Defensins can be divided into α- and β-subfamilies, on the basis of the different spatial disposition of three disulfide bridges among three couples of cysteine residues. To date, six α-defensins have been characterized: the human neutrophil peptides 1–4, mainly produced by neutrophils, and the human defensins 5–6 expressed by the Paneth's cells (1). They contain 29–35 aminoacids and three disulfides bridges in a 1–6, 2–4, and 3–5 alignment and reveal a triple stranded β-sheet structure with a β-hairpin. Defensins have a broad spectrum of antimicrobial activity against bacteria, fungi, and even some enveloped viruses (1,5). Their arrangement allows them to insert into phospholipid membranes, resulting in the disruption of the normal barrier property of the membrane (1,5). Defensins can also assemble into multimeric pores that permeabilize cellular membranes. Phagocytic cells use defensins during killing and microbic ingestion (1,5). Defensins also lead to cytokines production by epithelium, white cell chemotaxis, wounds repair, and angiogenesis (1).

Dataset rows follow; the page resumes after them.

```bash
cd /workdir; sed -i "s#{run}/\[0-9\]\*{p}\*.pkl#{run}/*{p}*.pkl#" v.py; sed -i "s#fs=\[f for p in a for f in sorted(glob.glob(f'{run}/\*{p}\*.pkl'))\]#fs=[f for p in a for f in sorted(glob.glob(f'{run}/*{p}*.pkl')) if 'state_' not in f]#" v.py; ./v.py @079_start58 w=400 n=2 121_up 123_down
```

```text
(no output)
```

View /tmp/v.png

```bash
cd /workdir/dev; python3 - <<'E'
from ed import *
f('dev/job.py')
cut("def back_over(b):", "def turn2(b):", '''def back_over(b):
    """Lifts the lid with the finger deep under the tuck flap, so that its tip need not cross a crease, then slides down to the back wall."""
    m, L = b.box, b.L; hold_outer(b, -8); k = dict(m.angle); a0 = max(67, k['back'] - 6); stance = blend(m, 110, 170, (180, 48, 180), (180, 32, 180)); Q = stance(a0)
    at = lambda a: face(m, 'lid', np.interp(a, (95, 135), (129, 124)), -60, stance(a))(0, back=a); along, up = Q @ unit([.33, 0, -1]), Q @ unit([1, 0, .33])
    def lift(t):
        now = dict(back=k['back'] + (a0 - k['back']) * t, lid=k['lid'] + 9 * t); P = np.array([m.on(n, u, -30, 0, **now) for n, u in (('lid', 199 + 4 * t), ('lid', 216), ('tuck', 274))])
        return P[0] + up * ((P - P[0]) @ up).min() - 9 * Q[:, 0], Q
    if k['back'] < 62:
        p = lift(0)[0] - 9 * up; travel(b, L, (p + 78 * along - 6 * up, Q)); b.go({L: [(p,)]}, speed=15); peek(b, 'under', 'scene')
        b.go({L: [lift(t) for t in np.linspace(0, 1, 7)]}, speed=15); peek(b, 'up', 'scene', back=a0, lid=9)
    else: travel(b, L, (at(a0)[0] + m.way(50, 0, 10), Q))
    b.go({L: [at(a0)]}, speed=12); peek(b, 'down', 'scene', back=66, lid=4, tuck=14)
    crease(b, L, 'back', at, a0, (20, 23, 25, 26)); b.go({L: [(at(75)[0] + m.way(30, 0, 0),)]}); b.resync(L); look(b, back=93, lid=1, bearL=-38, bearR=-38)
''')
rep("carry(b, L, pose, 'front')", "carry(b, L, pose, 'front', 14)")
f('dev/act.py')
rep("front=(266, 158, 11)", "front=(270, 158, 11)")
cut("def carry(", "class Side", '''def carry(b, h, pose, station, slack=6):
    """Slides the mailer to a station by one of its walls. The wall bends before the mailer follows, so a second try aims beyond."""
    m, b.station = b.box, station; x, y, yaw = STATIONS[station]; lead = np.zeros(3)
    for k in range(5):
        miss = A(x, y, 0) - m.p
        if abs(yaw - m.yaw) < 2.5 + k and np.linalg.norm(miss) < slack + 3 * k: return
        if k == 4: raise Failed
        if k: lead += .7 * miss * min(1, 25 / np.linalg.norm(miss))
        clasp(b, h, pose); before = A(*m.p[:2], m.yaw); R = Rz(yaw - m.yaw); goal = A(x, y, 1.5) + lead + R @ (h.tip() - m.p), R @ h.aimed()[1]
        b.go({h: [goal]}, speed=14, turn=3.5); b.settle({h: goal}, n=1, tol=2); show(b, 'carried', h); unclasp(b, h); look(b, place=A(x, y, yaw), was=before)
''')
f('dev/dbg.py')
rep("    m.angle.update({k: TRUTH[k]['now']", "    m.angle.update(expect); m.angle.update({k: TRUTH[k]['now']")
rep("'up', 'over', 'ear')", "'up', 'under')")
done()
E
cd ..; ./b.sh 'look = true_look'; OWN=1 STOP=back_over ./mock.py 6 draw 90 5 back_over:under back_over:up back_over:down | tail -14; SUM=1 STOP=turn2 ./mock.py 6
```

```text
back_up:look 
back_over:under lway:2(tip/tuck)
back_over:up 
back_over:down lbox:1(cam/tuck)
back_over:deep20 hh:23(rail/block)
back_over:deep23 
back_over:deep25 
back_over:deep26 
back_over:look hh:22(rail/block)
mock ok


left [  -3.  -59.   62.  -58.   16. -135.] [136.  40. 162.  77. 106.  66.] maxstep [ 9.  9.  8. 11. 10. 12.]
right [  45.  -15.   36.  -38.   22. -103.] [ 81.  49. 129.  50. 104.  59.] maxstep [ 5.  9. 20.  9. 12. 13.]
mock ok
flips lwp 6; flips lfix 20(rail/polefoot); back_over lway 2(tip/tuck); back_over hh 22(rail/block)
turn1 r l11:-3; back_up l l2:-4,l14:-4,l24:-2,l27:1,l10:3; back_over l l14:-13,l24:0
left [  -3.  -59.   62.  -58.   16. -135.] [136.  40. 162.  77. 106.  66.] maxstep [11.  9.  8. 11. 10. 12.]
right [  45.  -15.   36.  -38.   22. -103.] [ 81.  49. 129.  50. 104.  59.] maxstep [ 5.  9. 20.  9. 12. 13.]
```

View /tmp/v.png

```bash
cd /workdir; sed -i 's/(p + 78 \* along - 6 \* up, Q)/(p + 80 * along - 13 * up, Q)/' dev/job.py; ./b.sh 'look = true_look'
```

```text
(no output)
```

Several studies suggested that these peptides are involved in the pathogenesis of pulmonary infections (17). Pneumonia with or without associated bloodstream infection frequently occurs in preterm neonates requiring ventilatory support (8).

A recent study of Schaller-Bals et al. (9) evaluated, by Immunodot and Western Blotting assay, the presence and concentrations of human β-defensins 1–2 and cathelicidin LL-37/hCAP18 in the epithelial lining fluid (ELF) of mechanically ventilated newborns during pulmonary or systemic infection. These authors correlated their concentrations with each other and with inflammatory mediators (TNF-α and IL-8). Differently from murine homologous models, their results show that antimicrobial peptides in newborns are produced independently of the postmenstrual age. They found an increased secretion of these peptides in the ELF during systemic infection with or without pulmonary infection.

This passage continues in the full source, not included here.